The tour is, however, lacking some of the game’s biggest stars like Bryson DeChambeau, Jon Rahm and Brooks Koepka so that will be issue number one for him to solve. Can he sort out a deal with the PIF? If not, can he somehow coax these top players back from LIV Golf or at least allow them to play on both tours? I want to see DeChambeau, Rahm, Koepka, Niemann, DJ, Garcia and a handful of others back on the PGA Tour. So do fans and so do, I would think, SSG.
I am not massively worried about slow play but that is certainly a problem for many fans, while I think the Signature Event model is fundamentally flawed and needs to be sorted – as I have previously written. The fields need to be larger as the tour is full of world class players who can win in any given week, and every event needs a cut in my view.

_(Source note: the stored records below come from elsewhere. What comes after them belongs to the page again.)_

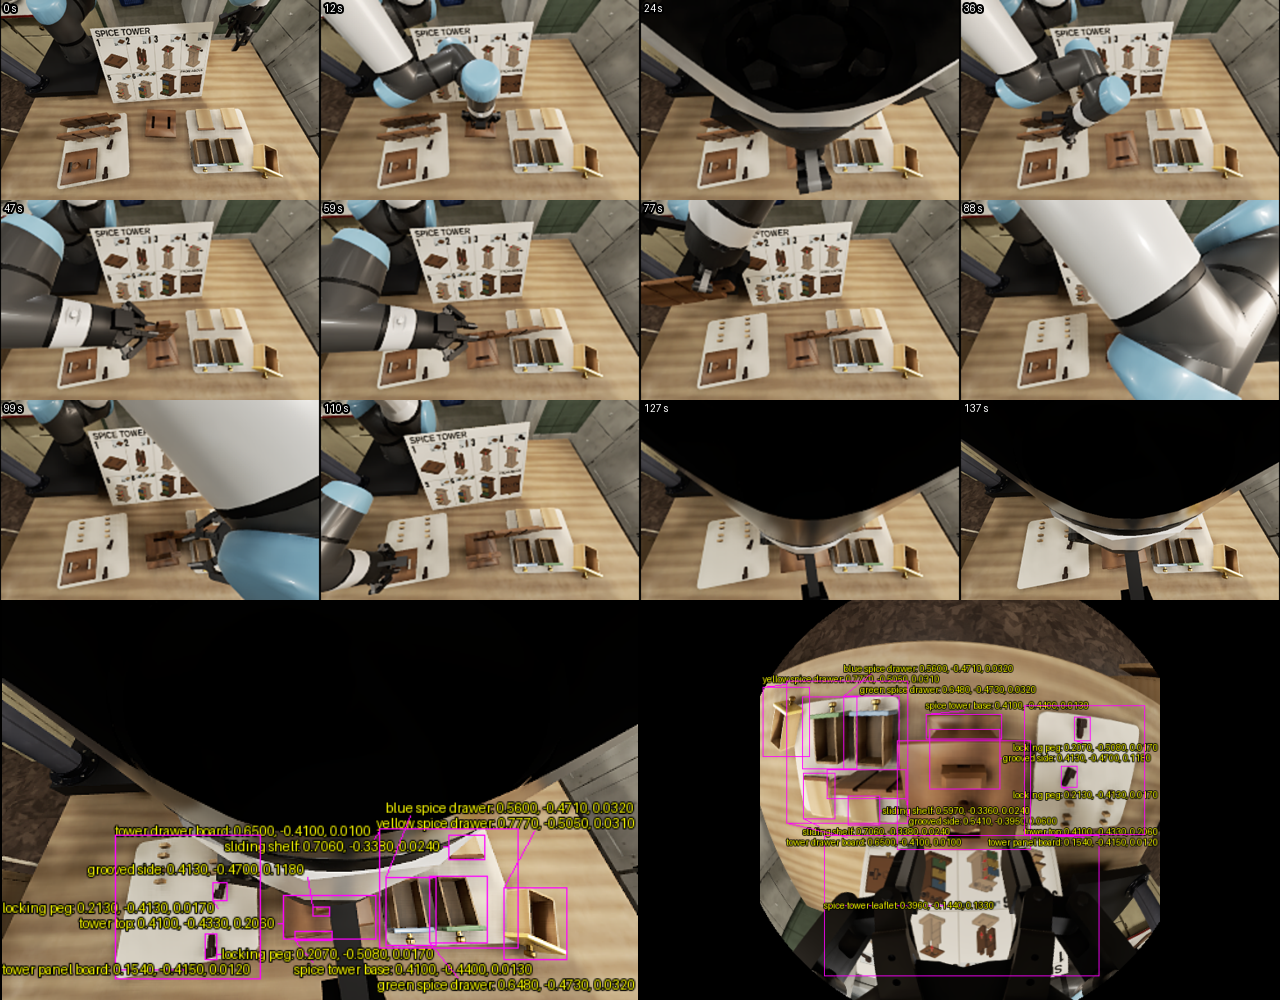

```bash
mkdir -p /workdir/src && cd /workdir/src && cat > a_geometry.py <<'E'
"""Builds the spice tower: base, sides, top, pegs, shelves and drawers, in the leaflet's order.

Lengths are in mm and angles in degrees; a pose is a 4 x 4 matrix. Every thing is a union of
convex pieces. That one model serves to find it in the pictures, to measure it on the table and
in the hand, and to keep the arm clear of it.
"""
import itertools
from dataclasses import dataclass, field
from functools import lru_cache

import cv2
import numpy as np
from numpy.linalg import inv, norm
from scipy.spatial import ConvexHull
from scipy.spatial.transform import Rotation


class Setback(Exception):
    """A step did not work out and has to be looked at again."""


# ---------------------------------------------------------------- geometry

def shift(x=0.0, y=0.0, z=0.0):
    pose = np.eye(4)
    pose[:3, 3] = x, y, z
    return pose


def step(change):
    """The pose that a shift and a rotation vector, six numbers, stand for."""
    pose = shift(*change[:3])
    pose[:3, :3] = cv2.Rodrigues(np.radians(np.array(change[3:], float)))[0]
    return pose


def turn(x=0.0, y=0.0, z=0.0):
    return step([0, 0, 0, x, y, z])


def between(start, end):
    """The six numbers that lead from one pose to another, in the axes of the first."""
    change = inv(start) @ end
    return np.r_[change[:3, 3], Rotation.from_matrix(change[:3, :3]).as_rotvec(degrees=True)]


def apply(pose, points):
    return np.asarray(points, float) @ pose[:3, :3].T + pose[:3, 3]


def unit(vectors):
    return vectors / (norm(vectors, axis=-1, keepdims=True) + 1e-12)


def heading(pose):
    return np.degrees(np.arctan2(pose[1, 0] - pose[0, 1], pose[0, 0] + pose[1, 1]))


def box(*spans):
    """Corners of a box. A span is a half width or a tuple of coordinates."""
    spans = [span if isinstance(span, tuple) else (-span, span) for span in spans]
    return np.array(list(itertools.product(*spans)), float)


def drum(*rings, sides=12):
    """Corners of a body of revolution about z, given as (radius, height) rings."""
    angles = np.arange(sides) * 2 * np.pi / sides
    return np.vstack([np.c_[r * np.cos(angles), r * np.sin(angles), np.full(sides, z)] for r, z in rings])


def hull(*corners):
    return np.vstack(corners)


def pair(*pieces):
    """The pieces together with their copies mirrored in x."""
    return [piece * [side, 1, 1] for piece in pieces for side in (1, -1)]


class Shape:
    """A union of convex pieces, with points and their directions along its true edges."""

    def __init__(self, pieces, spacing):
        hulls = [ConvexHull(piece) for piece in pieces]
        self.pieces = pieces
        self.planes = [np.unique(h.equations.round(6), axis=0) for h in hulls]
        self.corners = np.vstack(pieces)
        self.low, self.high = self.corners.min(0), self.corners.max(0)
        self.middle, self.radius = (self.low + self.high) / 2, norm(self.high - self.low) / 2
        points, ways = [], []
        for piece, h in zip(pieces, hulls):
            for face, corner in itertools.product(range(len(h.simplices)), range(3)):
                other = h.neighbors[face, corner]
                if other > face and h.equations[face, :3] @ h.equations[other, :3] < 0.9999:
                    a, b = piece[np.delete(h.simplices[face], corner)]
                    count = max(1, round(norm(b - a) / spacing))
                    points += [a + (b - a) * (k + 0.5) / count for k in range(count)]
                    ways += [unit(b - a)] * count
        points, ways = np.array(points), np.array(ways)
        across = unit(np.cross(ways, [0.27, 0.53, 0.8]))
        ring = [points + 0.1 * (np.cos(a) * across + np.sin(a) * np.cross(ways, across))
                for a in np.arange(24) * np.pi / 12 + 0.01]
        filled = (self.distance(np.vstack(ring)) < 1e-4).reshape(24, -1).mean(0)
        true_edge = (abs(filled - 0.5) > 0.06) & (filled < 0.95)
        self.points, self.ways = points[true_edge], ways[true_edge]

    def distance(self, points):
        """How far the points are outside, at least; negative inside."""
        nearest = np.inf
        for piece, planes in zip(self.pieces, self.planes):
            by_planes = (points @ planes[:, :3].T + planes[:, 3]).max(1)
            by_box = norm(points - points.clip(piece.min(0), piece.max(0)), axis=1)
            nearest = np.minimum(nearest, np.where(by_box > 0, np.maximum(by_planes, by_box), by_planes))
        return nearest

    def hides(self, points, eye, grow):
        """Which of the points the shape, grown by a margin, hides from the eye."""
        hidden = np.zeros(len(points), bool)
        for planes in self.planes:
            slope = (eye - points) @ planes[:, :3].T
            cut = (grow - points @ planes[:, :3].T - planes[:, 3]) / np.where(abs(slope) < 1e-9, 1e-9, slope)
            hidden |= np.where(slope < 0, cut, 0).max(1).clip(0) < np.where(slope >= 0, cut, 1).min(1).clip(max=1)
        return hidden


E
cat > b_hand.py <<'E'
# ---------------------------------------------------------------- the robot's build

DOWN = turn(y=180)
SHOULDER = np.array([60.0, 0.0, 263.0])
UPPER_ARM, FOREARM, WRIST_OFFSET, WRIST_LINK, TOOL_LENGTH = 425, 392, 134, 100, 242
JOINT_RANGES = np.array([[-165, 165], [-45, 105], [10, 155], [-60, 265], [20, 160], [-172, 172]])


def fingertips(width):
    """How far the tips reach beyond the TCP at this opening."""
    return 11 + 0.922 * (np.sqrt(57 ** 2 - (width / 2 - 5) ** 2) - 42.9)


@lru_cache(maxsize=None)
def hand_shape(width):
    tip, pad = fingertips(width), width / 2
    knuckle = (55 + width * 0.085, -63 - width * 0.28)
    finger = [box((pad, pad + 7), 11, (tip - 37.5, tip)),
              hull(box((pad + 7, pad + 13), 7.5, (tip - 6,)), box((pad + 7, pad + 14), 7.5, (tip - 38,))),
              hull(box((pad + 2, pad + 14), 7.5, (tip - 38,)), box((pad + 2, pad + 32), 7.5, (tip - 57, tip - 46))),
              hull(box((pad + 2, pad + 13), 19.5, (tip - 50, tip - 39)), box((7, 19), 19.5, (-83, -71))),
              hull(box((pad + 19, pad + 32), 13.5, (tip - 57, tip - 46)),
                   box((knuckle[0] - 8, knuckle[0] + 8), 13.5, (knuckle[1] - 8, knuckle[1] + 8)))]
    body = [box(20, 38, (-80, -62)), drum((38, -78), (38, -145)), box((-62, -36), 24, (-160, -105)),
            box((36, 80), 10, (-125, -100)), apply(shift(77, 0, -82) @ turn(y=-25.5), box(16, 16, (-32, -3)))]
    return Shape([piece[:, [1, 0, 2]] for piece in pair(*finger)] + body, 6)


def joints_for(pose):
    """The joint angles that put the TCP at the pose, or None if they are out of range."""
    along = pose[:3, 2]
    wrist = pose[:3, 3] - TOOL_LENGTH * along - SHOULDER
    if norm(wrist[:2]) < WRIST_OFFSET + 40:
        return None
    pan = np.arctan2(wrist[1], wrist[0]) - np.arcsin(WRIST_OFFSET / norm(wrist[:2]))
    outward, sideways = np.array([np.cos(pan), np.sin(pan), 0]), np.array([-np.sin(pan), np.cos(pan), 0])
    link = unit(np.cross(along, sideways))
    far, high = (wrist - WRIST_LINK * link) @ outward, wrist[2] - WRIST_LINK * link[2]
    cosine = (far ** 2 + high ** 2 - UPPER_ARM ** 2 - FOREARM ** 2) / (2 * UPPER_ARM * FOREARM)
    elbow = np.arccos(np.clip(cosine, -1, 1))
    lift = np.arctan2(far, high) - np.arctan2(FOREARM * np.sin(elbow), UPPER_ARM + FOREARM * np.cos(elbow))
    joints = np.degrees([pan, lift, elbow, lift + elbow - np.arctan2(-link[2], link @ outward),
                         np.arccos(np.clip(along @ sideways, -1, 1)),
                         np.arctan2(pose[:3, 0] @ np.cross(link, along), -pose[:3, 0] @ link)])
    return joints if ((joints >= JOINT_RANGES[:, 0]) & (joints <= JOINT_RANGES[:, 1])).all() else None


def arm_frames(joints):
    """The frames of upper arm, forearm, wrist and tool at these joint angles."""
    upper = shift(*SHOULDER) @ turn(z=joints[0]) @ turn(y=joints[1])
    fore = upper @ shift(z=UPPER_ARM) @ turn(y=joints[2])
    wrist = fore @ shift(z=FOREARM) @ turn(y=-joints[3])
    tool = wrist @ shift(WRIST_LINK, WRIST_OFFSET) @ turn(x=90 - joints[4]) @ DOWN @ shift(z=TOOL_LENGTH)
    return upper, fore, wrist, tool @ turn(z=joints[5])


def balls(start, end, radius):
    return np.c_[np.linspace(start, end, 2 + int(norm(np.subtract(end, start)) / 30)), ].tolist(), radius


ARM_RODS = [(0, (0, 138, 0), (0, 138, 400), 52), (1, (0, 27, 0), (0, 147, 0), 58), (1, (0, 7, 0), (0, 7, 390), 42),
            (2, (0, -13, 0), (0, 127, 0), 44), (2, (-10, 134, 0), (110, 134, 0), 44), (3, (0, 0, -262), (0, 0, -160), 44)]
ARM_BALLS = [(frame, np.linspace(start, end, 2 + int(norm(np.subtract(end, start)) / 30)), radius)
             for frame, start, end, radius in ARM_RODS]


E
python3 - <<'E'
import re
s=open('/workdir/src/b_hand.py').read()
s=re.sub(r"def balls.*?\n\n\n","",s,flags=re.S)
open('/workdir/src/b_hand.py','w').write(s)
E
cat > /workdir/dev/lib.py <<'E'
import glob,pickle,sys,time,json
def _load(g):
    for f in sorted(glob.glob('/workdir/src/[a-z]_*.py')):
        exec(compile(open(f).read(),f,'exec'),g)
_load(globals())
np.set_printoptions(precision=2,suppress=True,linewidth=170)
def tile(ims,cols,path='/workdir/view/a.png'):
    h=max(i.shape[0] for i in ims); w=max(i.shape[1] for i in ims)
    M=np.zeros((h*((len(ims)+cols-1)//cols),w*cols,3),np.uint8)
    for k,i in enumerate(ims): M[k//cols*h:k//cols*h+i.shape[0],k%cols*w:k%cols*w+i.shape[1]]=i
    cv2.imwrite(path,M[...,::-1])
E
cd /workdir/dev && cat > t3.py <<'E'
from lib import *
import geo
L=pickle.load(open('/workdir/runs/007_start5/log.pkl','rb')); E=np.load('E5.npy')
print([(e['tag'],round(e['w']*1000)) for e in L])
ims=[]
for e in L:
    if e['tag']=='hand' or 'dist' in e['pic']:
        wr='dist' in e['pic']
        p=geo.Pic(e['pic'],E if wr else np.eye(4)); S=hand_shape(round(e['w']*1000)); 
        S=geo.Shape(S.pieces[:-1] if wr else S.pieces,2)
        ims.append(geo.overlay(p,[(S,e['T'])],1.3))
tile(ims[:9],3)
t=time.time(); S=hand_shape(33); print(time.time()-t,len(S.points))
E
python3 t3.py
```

I would also like to see him offer more cards to college stars via the PGA Tour University. Would Josele Ballester, who finished 3rd in PGA Tour U, have still gone to LIV Golf had he secured a PGA Tour card? Probably, based on his close ties with Sergio Garcia, but maybe not. He had to choose between the Korn Ferry Tour and LIV Golf, which isn’t the hardest of decisions. Had a full PGA Tour card been on offer, as it was to Ludvig Aberg, Luke Clanton, Jackson Koivun and Gordon Sargent,…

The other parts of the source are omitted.